All of these are needed by Iran and none are outlawed by UN sanctions.
Indian and Iranian experts estimate bilateral trade could reach $30 bn by 2015.
The 70-member Indian trade delegation, which wraps up its five-day visit tomorrow, has declined to name the companies taking part, apparently because of concerns about potential US reprisals.
Pro-Israeli groups in the US and politicians in Washington have criticised India for undermining international efforts to isolate Iran, Opec's second largest producer.
New Delhi has no desire to upset its good relations with the United States or Israel, which is a key arms supplier to India.
But neither does it like being hectored or lectured by either country when India has its own geo-political and commercial interests to consider.
India, which relies on Iran for about 12 per cent of its oil imports, sees its good ties with Tehran as an important regional counter-balance to its arch-rival, Pakistan.
"Has not US military aid to Pakistan been more gravely damaging to India's immediate security interests than India's oil trade with Iran is to the US?," Ramesh Thakur, a nuclear non-proliferation expert at the Australian National University, wrote in The Australian newspaper yesterday.

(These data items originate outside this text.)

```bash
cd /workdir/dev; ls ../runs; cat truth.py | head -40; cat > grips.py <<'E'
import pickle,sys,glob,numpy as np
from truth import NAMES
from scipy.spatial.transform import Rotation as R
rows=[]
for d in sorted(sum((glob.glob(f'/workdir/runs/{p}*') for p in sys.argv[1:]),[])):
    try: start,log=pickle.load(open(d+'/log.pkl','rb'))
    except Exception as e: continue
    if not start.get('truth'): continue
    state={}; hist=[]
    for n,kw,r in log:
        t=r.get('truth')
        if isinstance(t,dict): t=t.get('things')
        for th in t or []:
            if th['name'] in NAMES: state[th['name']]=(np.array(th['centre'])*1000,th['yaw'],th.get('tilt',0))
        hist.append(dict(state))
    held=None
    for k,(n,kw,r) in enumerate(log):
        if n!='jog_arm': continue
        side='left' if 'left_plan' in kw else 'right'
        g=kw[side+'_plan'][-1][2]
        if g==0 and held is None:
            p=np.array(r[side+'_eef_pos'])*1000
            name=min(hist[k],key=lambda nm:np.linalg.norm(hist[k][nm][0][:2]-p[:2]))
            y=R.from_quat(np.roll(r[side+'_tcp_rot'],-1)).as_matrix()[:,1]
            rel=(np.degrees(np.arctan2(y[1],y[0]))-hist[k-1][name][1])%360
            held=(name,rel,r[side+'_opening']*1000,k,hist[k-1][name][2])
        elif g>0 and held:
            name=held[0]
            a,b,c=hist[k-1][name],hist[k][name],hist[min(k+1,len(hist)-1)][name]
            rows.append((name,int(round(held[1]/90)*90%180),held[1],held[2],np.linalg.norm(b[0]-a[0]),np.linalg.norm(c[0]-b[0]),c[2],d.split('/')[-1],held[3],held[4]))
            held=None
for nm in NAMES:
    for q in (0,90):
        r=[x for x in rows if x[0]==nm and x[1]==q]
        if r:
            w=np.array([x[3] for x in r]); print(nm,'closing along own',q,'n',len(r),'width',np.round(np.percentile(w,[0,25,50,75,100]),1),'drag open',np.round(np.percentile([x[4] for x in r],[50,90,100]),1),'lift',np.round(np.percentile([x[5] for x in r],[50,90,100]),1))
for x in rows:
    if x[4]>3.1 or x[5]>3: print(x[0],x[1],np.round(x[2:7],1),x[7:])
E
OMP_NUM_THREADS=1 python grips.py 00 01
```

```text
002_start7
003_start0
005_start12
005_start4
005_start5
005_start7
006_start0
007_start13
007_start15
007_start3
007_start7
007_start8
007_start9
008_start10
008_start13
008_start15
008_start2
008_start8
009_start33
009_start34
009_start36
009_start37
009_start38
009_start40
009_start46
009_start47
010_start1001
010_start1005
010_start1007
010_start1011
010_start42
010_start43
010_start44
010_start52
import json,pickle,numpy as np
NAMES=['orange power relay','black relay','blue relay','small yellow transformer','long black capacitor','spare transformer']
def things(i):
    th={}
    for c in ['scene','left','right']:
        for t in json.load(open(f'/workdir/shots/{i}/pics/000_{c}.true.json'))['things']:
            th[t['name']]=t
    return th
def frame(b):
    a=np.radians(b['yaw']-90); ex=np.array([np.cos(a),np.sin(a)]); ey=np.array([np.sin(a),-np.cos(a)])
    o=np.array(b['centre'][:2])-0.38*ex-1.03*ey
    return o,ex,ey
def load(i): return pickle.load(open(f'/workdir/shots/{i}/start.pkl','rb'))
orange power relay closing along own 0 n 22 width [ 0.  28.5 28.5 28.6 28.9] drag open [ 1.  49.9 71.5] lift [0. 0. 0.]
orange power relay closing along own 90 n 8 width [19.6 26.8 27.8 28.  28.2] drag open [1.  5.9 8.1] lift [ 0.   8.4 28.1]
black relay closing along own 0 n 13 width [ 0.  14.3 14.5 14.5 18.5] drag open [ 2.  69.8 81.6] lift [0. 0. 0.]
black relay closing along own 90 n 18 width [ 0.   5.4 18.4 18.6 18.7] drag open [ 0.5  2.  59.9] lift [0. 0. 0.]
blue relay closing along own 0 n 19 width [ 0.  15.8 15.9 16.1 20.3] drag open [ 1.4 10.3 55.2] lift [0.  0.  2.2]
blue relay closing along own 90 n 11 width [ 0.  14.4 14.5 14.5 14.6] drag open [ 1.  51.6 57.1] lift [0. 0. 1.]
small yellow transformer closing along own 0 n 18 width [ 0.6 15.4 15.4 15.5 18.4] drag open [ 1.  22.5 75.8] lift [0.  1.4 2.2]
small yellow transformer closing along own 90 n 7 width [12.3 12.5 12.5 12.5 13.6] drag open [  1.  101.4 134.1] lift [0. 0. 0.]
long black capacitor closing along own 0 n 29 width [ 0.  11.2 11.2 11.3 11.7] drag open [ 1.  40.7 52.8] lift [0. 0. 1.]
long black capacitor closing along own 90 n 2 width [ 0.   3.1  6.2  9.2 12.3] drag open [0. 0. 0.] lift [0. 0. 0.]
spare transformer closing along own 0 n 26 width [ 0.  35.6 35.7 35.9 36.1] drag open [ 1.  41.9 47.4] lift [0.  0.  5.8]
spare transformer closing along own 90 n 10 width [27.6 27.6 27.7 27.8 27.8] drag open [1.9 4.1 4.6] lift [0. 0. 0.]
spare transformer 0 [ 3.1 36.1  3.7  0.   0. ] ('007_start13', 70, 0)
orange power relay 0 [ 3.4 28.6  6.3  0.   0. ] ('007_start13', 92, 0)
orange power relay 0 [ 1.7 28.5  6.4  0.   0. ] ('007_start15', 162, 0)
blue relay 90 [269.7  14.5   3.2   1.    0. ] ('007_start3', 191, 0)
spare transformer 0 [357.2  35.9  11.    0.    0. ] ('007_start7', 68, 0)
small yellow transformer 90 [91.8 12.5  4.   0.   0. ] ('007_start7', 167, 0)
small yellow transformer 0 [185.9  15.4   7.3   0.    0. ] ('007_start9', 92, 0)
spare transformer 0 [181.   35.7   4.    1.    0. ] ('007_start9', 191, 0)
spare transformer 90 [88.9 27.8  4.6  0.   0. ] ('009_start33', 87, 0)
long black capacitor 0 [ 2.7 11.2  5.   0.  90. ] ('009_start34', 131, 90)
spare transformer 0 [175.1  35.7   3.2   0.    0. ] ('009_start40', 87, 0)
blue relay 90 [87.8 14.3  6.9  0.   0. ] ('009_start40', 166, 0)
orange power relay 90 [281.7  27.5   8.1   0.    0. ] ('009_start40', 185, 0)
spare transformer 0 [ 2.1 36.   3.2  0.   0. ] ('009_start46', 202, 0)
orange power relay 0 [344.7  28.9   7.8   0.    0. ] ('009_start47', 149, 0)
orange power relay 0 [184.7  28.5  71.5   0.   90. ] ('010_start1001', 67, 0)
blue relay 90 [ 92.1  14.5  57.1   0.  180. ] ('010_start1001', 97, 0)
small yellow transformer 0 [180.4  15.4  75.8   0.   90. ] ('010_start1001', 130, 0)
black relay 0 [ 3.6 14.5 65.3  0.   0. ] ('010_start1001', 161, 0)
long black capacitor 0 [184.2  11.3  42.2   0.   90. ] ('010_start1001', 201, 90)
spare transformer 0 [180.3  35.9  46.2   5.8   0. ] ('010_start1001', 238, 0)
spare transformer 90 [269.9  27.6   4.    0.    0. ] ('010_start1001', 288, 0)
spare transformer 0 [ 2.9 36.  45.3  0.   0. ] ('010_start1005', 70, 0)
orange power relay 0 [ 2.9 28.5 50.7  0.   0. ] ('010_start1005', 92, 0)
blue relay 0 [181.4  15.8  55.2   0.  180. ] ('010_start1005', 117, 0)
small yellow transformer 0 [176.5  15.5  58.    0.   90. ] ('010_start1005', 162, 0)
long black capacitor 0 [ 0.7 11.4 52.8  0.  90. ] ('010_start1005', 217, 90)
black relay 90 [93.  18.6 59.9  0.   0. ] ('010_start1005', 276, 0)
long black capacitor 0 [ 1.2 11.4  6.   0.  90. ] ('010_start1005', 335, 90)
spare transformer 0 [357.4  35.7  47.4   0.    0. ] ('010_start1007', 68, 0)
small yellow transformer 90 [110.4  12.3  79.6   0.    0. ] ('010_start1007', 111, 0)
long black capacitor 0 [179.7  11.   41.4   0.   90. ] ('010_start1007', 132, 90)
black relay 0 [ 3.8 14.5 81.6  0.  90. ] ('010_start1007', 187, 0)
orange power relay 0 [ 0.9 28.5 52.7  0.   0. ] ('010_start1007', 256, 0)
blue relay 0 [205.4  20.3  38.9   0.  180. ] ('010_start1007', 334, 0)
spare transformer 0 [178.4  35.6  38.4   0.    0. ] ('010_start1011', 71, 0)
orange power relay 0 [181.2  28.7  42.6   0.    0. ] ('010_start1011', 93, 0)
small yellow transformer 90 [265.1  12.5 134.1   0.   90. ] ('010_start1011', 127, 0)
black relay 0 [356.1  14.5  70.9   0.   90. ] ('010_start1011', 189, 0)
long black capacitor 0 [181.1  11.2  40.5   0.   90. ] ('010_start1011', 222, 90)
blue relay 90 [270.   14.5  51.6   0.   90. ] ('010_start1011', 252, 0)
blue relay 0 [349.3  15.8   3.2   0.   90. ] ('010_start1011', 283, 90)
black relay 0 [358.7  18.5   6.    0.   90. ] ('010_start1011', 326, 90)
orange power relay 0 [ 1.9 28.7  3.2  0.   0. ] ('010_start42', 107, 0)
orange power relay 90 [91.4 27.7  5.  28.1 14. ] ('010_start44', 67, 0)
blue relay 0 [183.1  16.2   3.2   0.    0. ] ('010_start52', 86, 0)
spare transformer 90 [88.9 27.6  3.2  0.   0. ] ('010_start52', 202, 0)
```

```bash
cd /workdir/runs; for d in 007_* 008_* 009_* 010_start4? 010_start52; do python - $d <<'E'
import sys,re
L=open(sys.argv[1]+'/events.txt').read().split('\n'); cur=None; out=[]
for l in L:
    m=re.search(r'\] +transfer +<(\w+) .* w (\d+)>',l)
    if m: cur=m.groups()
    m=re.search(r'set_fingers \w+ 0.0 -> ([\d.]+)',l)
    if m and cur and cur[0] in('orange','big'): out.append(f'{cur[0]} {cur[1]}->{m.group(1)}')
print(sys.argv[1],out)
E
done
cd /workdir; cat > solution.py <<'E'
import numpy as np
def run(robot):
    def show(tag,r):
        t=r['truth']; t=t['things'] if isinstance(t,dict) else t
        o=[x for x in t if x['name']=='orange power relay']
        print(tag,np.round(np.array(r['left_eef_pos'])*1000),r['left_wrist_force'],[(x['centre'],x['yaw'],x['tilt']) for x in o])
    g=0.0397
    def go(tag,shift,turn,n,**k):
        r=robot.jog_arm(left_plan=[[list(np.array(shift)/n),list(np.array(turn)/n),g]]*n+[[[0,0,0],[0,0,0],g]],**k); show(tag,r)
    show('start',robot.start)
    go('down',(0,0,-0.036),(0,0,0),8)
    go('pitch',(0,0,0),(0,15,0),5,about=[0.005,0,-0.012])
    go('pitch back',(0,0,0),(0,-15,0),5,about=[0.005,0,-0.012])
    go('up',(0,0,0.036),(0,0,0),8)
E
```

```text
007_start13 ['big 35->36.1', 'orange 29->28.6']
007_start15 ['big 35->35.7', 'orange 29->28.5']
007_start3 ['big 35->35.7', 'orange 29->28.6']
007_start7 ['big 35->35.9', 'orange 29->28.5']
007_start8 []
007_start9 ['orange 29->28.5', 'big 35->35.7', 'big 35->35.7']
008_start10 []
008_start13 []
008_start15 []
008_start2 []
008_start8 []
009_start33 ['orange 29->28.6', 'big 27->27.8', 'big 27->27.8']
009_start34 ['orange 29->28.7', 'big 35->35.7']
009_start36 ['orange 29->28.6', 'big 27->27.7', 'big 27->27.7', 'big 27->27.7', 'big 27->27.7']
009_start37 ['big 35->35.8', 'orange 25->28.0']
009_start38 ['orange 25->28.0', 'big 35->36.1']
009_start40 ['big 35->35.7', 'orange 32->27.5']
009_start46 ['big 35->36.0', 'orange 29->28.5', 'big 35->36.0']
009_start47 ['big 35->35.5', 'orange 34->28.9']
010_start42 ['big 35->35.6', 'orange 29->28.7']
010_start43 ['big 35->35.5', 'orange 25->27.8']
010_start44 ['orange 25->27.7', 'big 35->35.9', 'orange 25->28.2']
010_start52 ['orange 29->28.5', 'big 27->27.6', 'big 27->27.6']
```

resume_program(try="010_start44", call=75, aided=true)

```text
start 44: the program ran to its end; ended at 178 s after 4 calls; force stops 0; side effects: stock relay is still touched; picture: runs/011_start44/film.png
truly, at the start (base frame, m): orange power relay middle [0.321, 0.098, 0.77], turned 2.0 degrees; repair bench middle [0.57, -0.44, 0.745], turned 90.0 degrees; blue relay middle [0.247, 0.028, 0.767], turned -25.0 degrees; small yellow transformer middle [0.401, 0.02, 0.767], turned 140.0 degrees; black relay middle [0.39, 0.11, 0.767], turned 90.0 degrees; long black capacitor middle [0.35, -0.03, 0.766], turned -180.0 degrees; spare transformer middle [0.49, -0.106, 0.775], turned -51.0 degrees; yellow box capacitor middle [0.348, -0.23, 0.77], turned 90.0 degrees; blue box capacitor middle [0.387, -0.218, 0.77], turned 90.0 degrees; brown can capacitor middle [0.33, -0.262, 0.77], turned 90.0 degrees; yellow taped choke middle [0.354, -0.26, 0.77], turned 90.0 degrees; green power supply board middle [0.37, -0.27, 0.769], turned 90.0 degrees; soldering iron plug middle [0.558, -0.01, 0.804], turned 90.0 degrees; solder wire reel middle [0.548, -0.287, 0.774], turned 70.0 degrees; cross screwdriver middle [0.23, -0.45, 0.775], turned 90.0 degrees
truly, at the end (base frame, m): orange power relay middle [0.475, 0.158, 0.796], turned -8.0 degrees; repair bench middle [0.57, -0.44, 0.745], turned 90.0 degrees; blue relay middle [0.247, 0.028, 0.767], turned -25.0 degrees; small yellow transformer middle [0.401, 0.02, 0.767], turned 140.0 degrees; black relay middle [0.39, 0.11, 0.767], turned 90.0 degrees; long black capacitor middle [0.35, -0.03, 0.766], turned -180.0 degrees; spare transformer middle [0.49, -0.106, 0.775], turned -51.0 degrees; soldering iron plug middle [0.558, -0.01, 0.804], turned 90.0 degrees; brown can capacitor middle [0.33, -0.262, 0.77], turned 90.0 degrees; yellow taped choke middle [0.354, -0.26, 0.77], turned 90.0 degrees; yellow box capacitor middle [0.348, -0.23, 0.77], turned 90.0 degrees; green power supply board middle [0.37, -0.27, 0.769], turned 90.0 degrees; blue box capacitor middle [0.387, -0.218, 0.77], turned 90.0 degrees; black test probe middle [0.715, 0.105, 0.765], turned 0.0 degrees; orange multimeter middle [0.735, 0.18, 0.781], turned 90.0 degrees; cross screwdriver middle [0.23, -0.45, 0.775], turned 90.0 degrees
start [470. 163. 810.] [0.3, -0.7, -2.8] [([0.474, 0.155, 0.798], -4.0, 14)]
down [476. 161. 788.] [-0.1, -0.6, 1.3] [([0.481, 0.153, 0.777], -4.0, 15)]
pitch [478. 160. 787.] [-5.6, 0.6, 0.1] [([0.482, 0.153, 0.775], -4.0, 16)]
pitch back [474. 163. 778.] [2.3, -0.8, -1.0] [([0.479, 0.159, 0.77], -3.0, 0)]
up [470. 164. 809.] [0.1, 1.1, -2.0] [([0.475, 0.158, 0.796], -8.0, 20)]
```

India also views Iran as a vital pathway to Afghanistan as regional countries jockey for position there ahead of the withdrawal of US and other foreign combat forces from that country at the end of 2014.
Hillary Clinton, the US secretary of state, said last month that Washington was engaging in "very intense and very blunt" conversations with India, China and Turkey to stop oil imports from Iran.
All three countries are resisting that pressure, saying they will abide by UN sanctions against Iran but will not implement others imposed unilaterally by the US or European Union.
Angered by claims that New Delhi was undermining an international drive to curb Iran's nuclear programme, India's embassy in Washington issued a robust statement last week.
India has repeatedly said Iran must address concerns by the UN's nuclear watchdog about its nuclear programme, the diplomatic mission said.
But India's critics should not overlook "the imperative of India's dependence on oil imports from Iran the energy needs of its people".
Iran is India's second biggest oil supplier after Saudi Arabia.
Iran is reported to have offered to supply oil to India with its own tankers if India is unable to charter vessels because of insurance problems.
Ishrat Aziz, an Indian former diplomat told Al Jazeera yesterday: "We are not going to take sides… This (American) idea that you are with us or against us is really not acceptable and is something we must resist and, in fact, reject."